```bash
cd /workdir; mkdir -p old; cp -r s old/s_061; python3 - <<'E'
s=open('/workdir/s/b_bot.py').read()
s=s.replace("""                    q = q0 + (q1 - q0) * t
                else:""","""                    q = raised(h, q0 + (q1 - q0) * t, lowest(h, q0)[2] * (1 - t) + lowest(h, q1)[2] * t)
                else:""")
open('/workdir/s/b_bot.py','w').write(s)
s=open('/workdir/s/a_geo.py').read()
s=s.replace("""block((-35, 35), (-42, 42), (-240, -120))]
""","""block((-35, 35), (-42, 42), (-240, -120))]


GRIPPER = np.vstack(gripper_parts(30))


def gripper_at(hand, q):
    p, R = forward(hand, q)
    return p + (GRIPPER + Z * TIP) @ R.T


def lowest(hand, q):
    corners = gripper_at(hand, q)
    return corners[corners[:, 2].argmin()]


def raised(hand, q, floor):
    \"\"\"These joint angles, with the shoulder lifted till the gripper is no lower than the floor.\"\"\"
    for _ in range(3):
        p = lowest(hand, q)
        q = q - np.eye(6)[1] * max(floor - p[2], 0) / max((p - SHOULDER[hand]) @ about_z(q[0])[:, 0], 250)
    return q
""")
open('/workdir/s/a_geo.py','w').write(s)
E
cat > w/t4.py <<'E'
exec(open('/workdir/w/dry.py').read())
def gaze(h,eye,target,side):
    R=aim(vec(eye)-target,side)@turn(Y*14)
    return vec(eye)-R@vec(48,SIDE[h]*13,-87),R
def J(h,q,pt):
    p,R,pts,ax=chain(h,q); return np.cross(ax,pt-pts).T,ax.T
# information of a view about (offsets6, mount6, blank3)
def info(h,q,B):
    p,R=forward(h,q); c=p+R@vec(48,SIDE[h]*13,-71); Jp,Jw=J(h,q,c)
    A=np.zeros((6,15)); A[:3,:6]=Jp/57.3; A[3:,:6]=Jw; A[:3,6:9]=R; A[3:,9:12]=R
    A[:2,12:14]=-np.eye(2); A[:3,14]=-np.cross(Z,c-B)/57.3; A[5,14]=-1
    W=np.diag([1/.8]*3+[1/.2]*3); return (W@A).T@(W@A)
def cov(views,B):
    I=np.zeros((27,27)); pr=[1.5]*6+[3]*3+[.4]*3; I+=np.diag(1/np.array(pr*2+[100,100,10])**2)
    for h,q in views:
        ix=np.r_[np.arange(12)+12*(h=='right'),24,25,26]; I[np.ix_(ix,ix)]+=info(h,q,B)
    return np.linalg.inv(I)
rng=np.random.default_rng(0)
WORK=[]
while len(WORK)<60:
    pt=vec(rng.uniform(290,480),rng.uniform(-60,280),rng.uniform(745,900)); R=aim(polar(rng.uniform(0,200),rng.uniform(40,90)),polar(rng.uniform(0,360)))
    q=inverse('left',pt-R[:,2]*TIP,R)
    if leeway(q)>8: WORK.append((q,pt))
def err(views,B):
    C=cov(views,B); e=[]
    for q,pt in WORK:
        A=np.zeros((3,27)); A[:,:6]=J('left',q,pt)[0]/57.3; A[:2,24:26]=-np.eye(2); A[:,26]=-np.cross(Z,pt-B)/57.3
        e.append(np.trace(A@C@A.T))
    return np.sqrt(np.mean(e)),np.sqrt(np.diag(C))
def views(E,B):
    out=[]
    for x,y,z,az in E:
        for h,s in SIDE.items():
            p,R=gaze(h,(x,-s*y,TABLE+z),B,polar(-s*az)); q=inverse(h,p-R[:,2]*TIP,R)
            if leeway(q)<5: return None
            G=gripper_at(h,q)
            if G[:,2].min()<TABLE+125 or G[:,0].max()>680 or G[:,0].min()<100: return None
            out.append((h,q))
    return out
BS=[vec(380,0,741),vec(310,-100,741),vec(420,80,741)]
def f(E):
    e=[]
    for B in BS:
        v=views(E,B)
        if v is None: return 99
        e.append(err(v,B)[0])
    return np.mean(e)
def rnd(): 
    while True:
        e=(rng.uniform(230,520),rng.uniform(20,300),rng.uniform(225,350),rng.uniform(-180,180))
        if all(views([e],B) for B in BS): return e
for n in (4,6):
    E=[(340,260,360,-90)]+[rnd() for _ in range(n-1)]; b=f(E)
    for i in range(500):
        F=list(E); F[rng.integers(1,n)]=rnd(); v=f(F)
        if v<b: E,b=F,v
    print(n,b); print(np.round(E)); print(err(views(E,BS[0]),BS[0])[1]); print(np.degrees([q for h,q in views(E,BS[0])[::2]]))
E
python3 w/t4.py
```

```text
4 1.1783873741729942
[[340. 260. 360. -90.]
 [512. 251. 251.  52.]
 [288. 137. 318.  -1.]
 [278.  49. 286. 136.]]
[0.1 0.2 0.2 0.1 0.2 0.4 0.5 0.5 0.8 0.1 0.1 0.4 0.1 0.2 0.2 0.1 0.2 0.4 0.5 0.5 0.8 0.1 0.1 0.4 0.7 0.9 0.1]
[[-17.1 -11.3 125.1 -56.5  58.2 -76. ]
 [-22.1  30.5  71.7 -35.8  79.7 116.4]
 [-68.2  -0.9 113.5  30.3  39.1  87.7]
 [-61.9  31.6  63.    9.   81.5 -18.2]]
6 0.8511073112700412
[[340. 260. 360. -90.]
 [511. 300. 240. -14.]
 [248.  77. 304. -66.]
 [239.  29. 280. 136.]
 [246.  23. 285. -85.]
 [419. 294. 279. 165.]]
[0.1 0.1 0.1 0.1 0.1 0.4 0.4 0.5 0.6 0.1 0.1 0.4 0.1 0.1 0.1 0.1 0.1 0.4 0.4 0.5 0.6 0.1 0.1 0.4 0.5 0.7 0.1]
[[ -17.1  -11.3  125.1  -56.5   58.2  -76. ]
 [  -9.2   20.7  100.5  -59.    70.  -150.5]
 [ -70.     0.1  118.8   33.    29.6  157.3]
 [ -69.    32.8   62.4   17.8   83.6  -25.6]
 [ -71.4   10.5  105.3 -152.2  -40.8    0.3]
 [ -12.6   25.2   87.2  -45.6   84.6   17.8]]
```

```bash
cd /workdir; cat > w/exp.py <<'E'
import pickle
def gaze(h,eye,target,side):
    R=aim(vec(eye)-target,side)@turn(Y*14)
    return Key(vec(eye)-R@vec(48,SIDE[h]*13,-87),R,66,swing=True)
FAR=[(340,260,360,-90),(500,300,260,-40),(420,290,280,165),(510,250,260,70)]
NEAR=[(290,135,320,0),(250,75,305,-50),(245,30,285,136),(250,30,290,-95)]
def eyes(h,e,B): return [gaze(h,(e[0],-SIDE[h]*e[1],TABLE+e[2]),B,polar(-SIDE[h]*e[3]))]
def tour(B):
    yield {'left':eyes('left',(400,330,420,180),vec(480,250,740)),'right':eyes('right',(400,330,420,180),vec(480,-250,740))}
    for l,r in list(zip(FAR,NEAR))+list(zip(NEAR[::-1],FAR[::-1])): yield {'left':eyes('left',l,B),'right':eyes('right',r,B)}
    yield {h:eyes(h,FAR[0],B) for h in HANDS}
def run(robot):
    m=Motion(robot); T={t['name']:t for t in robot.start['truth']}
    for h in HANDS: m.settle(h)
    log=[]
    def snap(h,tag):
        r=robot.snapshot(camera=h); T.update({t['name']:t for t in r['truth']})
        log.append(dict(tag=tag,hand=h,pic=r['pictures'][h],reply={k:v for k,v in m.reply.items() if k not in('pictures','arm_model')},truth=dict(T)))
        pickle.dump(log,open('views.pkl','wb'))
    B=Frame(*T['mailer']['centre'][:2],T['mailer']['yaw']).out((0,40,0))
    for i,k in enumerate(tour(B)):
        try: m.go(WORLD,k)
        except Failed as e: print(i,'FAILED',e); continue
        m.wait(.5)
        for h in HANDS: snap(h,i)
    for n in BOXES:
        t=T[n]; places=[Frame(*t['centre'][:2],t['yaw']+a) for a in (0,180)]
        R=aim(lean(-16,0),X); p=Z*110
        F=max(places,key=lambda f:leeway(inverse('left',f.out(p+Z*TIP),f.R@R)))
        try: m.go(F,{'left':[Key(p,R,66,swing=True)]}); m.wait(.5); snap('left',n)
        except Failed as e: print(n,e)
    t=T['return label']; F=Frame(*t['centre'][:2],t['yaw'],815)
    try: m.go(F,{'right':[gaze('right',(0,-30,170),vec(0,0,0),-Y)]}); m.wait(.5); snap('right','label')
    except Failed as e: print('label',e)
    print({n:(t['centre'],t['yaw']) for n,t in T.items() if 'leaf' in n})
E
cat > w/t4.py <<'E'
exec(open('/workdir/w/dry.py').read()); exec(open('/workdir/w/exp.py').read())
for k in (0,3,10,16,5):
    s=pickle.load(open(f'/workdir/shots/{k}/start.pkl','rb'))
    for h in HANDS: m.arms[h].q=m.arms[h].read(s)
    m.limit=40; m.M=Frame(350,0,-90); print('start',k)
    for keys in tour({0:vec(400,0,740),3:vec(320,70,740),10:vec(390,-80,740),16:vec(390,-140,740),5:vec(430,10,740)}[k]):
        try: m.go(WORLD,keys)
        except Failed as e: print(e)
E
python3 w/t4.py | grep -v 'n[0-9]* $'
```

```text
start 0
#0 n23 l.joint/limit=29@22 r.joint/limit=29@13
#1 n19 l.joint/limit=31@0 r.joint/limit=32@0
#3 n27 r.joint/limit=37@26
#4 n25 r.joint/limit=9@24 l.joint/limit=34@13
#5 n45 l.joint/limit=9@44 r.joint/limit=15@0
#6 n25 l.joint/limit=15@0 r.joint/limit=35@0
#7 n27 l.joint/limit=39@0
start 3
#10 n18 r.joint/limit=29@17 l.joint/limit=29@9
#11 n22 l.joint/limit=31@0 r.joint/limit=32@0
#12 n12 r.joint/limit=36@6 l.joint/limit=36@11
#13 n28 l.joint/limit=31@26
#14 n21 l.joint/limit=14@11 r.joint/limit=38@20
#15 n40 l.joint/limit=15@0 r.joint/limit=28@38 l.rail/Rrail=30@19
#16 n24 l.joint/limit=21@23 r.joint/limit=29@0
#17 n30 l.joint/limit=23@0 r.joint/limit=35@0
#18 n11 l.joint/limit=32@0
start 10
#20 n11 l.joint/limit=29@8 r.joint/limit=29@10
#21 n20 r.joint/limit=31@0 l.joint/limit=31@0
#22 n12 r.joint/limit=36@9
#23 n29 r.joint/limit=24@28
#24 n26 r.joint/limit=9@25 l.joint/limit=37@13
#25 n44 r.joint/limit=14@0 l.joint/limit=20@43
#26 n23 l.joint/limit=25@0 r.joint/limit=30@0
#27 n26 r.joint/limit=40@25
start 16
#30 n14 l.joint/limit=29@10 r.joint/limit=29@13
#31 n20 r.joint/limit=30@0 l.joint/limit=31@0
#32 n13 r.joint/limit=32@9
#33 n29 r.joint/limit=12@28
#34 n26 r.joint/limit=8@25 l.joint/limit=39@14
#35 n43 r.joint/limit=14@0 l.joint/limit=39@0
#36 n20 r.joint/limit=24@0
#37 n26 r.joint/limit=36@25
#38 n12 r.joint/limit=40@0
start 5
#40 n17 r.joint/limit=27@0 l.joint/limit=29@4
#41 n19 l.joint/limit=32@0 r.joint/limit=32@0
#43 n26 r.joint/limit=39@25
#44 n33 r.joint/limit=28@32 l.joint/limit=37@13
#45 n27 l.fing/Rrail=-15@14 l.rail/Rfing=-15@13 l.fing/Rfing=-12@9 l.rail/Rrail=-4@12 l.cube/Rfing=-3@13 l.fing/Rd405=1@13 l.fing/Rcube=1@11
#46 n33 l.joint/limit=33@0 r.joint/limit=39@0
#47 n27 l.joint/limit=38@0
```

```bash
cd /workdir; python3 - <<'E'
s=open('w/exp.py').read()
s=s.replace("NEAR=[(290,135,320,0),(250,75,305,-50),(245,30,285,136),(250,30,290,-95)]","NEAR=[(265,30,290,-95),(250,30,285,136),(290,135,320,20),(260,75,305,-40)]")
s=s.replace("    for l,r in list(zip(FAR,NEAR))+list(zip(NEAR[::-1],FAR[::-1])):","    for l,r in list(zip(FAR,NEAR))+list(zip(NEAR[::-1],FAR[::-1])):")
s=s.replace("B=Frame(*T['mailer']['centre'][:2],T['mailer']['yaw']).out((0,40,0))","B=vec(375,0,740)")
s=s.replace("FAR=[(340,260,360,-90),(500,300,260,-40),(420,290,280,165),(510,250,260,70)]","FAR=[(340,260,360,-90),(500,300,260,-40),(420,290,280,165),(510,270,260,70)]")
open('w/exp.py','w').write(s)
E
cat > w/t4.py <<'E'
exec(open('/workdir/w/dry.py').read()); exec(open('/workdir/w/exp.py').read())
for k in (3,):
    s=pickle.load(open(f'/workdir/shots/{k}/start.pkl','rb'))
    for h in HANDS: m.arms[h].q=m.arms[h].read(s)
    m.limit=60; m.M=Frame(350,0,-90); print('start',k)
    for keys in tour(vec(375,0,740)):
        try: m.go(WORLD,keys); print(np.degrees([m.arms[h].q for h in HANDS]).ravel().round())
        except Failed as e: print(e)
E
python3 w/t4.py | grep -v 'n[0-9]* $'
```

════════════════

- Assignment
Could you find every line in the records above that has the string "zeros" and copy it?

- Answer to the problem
    A=np.zeros((6,15)); A[:3,:6]=Jp/57.3; A[3:,:6]=Jw; A[:3,6:9]=R; A[3:,9:12]=R
    I=np.zeros((27,27)); pr=[1.5]*6+[3]*3+[.4]*3; I+=np.diag(1/np.array(pr*2+[100,100,10])**2)
        A=np.zeros((3,27)); A[:,:6]=J('left',q,pt)[0]/57.3; A[:2,24:26]=-np.eye(2); A[:,26]=-np.cross(Z,pt-B)/57.3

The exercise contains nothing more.